I answer that the cultivation of the virtues according to the perfection of human nature and the recognition of the absolute dignity of the person as disclosed in love are not opposed but belong to different moments within the moral life. For the virtues dispose the human being to perceive and respond appropriately to what is good, both in oneself and in another. Yet what is disclosed in love is not merely the presence of a being capable of flourishing according to its nature, but the reality of one whose existence is his or her own and who therefore matters in a way that cannot be assimilated to the agent’s pursuit of fulfillment. In such recognition the other is apprehended not as a contributor to the common good nor as an occasion for the exercise of virtue, but as this one whose life has an absolute significance.

      Accordingly, while virtue ethics explains how the human being may become the kind of person capable of acting well, it does not by itself explain why certain acts are unconditionally excluded, even when they might appear to contribute to the agent’s flourishing or to some broader good. The absolute character of certain moral prohibitions arises from the recognition that to treat another as though his or her life were of no account is to deny what is disclosed in the very acknowledgment of that other as someone. Thus the demand not to humiliate, torture, or kill the innocent does not follow from a calculation of goods but from the recognition of the other as one whose existence places a claim upon us simply in virtue of being his or her own.

     Therefore, the virtues may be said to prepare and sustain the moral agent in responding rightly to the dignity of the person, but the ultimate ground of moral obligation lies in the recognition of that dignity as absolute and not merely as an aspect of human flourishing. In this way the teleological account of moral formation is preserved, while the sui generis character of moral demands arising from love is affirmed.

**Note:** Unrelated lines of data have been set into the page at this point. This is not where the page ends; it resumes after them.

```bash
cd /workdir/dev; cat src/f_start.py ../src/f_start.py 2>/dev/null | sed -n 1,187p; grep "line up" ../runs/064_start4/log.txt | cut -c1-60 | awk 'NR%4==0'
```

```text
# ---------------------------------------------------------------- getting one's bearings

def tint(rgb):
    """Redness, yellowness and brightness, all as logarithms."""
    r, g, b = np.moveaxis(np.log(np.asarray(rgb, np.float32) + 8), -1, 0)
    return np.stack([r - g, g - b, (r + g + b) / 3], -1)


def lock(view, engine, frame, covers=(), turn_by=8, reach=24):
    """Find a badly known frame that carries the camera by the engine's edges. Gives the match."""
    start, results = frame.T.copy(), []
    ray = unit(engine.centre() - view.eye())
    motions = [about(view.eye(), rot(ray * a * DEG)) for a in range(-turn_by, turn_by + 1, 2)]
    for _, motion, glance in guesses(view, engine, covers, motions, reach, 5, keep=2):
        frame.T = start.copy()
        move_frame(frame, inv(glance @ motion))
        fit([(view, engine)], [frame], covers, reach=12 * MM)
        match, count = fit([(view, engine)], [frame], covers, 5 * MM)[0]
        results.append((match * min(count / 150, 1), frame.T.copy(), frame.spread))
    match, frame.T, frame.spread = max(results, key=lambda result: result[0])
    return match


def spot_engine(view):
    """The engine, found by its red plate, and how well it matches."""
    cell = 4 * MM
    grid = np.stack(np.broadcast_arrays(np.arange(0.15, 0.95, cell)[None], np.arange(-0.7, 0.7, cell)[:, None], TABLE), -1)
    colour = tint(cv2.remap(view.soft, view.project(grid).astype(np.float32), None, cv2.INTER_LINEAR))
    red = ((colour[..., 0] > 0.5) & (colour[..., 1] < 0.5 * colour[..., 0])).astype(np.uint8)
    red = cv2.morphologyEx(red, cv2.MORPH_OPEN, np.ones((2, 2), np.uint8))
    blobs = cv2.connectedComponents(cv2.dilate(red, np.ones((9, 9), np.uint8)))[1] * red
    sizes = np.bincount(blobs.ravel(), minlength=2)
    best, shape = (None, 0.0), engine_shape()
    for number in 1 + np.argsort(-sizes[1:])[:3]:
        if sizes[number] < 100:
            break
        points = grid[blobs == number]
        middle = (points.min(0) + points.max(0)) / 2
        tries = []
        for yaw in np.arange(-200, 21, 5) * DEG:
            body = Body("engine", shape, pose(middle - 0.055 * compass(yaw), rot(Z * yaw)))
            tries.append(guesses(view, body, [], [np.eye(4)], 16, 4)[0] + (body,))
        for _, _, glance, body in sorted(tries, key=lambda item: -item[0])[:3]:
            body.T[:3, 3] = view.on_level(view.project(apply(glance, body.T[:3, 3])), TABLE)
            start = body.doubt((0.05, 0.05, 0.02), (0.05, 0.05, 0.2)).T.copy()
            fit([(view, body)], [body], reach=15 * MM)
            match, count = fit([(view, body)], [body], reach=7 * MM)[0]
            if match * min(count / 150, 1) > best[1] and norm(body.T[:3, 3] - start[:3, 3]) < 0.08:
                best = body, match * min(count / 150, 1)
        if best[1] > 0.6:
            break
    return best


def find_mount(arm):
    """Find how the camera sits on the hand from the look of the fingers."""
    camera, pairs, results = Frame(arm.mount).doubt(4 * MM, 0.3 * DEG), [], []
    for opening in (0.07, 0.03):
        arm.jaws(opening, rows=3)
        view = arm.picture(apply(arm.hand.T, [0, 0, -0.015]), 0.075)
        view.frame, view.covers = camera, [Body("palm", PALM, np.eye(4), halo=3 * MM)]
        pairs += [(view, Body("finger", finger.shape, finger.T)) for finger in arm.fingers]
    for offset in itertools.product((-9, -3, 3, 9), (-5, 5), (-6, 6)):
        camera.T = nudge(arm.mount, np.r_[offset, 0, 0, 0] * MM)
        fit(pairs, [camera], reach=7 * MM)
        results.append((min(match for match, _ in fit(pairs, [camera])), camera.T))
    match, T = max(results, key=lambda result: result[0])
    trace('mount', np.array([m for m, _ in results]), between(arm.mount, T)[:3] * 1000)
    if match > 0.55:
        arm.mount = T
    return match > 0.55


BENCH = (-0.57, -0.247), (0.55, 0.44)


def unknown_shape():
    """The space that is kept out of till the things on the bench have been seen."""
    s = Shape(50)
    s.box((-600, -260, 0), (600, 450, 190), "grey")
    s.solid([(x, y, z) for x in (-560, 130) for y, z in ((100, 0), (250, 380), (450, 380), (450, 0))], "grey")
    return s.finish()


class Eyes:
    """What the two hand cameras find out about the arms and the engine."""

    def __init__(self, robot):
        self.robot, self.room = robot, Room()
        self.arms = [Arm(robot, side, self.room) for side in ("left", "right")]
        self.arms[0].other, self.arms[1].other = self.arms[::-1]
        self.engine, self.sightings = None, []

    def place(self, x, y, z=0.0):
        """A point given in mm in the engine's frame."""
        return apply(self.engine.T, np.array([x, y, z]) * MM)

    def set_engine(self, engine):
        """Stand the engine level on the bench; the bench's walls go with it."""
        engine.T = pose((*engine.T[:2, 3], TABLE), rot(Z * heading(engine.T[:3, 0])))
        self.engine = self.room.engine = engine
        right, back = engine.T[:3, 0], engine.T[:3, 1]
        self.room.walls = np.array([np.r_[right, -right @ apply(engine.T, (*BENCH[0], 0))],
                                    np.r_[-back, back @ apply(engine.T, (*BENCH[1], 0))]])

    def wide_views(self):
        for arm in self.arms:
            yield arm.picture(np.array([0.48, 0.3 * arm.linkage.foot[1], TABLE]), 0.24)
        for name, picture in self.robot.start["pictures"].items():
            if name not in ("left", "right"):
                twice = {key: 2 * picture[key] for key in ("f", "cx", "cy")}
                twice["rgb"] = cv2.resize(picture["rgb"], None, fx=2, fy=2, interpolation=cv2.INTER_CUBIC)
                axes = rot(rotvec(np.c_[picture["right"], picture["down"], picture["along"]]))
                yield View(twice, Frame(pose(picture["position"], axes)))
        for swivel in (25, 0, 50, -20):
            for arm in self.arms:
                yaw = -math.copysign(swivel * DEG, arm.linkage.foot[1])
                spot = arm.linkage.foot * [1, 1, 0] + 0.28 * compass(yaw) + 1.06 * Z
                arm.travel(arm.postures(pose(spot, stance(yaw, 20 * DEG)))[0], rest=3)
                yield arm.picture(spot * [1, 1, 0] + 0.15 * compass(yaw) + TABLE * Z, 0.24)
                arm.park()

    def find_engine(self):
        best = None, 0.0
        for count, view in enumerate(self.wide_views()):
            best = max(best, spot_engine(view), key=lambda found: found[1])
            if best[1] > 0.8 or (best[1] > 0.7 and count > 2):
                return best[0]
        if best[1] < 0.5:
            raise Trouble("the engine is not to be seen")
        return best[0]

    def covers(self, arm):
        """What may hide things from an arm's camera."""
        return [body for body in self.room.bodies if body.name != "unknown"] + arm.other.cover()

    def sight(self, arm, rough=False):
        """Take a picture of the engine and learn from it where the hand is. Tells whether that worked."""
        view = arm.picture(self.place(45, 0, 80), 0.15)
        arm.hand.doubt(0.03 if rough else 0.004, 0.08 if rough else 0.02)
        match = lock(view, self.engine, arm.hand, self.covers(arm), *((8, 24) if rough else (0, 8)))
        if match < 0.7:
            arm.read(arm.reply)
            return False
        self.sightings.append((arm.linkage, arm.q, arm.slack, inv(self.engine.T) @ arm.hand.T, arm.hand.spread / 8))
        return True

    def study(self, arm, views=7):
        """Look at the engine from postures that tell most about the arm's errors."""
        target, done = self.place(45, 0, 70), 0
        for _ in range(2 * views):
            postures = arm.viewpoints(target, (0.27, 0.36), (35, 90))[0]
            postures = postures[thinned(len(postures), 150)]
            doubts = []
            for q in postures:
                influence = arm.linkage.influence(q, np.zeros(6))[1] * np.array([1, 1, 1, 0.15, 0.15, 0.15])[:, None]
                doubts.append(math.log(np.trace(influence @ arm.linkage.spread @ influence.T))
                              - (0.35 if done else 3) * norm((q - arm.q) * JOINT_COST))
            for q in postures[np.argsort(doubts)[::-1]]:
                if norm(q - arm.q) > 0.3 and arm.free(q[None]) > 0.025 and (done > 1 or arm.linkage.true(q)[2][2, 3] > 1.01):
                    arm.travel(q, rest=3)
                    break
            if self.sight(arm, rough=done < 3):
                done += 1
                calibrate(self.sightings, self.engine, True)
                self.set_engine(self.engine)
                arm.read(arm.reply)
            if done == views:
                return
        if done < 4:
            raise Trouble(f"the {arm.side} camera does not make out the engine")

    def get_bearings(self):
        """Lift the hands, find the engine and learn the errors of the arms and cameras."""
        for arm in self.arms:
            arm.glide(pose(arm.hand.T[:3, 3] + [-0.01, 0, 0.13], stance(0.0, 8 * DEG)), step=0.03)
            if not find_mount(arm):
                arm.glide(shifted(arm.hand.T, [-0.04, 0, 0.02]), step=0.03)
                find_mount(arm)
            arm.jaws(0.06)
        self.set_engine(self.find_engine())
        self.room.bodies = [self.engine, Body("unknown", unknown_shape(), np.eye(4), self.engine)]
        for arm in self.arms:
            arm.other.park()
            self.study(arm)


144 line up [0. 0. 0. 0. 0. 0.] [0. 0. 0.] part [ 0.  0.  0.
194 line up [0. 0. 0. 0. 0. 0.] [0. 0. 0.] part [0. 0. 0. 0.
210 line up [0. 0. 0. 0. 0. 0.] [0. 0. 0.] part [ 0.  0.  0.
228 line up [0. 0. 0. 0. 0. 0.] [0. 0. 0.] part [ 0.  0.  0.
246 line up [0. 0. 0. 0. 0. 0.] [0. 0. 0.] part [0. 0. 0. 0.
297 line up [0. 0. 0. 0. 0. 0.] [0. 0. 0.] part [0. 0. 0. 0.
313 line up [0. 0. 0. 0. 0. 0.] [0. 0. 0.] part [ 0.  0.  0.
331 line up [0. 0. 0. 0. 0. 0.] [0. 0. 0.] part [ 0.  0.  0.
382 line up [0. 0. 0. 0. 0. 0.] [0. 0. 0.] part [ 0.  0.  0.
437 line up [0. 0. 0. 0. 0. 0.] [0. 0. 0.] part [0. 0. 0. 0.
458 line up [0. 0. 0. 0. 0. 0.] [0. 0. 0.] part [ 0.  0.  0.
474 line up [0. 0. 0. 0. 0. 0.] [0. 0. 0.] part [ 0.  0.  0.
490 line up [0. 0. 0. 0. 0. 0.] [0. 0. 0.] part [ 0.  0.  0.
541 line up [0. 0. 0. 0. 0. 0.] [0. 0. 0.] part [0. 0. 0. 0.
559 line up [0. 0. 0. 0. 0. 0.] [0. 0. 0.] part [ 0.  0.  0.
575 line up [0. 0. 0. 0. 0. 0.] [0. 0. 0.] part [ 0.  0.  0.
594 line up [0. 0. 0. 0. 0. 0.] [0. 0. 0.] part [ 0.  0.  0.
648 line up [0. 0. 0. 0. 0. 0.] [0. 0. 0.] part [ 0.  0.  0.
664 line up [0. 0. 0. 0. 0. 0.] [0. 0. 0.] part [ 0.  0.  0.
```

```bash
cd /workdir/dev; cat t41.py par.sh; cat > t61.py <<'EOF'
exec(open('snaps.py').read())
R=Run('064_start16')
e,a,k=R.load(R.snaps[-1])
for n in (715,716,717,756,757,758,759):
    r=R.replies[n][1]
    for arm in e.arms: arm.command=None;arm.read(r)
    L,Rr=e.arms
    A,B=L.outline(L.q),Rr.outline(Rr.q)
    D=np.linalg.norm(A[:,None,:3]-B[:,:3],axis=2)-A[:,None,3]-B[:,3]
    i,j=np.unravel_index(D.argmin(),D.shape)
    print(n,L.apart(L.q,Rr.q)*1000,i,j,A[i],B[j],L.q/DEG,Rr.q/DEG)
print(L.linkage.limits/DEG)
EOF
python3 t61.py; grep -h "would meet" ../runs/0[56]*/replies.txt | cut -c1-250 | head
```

     This recognition of the other as one whose existence matters absolutely finds its fullest intelligibility in caritas, by which the person is enabled to love another not merely as a participant in a shared human nature but as one created for his or her own sake and destined for communion with God. For in charity the other is apprehended under the aspect of one loved by God, and thus as bearing a dignity that places an unconditional claim upon us which cannot be reduced to considerations of flourishing or utility.

 

Reply to Objection 1. The account of morality in terms of virtue rightly emphasizes the role of stable dispositions in enabling the human being to act in accordance with reason. Yet reason itself is perfected not only by the discernment of what conduces to flourishing but by the acknowledgment of what is owed to another as someone. Thus the virtues are ordered not merely to the perfection of the agent but to the truthful recognition of the other, which may impose limits upon the pursuit of one’s own fulfillment.

 

Reply to Objection 2. Love, as the recognition of another as someone whose existence matters, is not reducible to sympathy or sentiment, but discloses a reality which claims acknowledgment independently of the agent’s inclinations. Hence the appeal to dignity does not detach morality from the teleological structure of human life but reveals the good toward which the virtues themselves must be ordered, namely the just and loving regard for the other as one whose being is not at our disposal.